= Ethnic party =

Party formed to represent an ethnic group

An ethnic party is a political party that overtly presents itself as the champion of one ethnic group or sets of ethnic groups. Ethnic parties make such representation central to their voter mobilization strategy. An alternate designation is 'Political parties of minorities', but they should not be confused with regionalist or separatist parties, whose purpose is territorial autonomy or independence.

== Definitions ==
There are varied definitions of both ethnicity and ethnic parties.

=== Ethnicity ===
Kanchan Chandra defines ethnic identity narrowly as a subset of identity categories determined by the belief of common descent. She rejects expansive definitions of ethnic identity (such as those that include common culture, common language, common history and common territory). Jóhanna Birnir defines ethnicity as "group self-identification around a characteristic that is very difficult or even impossible to change, such as language, race, or location."

=== Ethnic party ===
According to Donna Lee Van Cott,Ethnic party is defined here as an organization authorized to compete in local or national elections; the majority of its leadership and membership identify themselves as belonging to a nondominant ethnic group, and its electoral platform includes demands and programs of an ethnic or cultural nature.According to Kanchan Chandra,An ethnic party is a party that overtly represents itself as a champion of the cause of one particular ethnic category or set of categories to the exclusion of others, and that makes such a representation central to its strategy of mobilizing voters.
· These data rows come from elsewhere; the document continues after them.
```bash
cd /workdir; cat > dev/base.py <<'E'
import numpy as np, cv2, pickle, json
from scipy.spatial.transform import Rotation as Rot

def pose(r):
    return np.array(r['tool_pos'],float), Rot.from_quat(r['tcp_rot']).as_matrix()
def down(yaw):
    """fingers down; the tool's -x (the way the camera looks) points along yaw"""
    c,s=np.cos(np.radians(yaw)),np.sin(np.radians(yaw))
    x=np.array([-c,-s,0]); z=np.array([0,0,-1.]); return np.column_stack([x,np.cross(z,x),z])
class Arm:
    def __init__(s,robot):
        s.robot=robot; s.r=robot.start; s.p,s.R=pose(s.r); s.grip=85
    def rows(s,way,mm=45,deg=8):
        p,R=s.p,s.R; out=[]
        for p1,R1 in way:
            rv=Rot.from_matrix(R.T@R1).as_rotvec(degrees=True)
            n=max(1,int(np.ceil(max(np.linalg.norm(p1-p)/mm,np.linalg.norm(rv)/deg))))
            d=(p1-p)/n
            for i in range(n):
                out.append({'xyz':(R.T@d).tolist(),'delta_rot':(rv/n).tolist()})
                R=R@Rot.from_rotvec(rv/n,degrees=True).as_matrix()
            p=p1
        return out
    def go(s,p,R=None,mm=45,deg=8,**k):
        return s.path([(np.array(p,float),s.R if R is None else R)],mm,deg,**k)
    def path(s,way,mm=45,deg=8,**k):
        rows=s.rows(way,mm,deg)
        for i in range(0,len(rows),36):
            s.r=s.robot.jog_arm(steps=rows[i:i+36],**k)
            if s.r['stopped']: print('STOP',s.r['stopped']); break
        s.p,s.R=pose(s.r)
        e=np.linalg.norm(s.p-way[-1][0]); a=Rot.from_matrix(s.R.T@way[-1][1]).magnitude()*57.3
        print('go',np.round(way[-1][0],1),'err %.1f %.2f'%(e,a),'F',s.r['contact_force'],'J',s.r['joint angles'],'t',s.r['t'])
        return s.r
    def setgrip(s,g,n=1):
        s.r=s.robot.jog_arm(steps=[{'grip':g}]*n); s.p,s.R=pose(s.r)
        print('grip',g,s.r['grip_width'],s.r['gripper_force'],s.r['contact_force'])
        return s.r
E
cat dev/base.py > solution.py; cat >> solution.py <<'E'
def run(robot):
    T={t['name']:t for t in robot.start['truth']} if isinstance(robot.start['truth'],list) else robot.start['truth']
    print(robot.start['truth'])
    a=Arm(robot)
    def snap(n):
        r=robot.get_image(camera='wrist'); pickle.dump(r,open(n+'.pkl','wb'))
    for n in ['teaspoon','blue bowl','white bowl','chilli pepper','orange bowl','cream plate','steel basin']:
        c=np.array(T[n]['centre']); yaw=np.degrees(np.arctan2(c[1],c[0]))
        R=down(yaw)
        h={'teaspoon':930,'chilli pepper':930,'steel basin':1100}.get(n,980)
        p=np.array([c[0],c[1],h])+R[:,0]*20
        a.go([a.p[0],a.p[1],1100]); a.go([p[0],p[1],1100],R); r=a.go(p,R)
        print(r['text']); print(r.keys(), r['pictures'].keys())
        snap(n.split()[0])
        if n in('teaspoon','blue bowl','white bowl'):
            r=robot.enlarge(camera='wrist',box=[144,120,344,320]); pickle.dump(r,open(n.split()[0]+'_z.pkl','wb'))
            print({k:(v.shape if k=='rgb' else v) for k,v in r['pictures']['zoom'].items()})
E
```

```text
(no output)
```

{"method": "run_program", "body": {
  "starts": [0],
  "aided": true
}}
==Historical ethnic parties==

The oldest prototypes of ethnic parties are the Jewish parties of the Russian and Austro-Hungarian empires, e.g. Bund, Folkspartei, World Agudath Israel, and the Swedish party in Finland, Svenska Folkpartiet (SFP), all of them founded in the end of the 19th century or in the first decade of the 20th.

== Ethnic parties and political ideologies ==

Ethnic parties may take different ideological positions.

For instance, the parties competing for Jewish votes in interwar Poland and Lithuania had a range of different political views. There were Zionist parties (themselves divided into Revisionist, General, Religious or Labour parties), there was Agudat Israel (an Orthodox religious party), the Bund (Marxist) and the Folkspartei (liberal).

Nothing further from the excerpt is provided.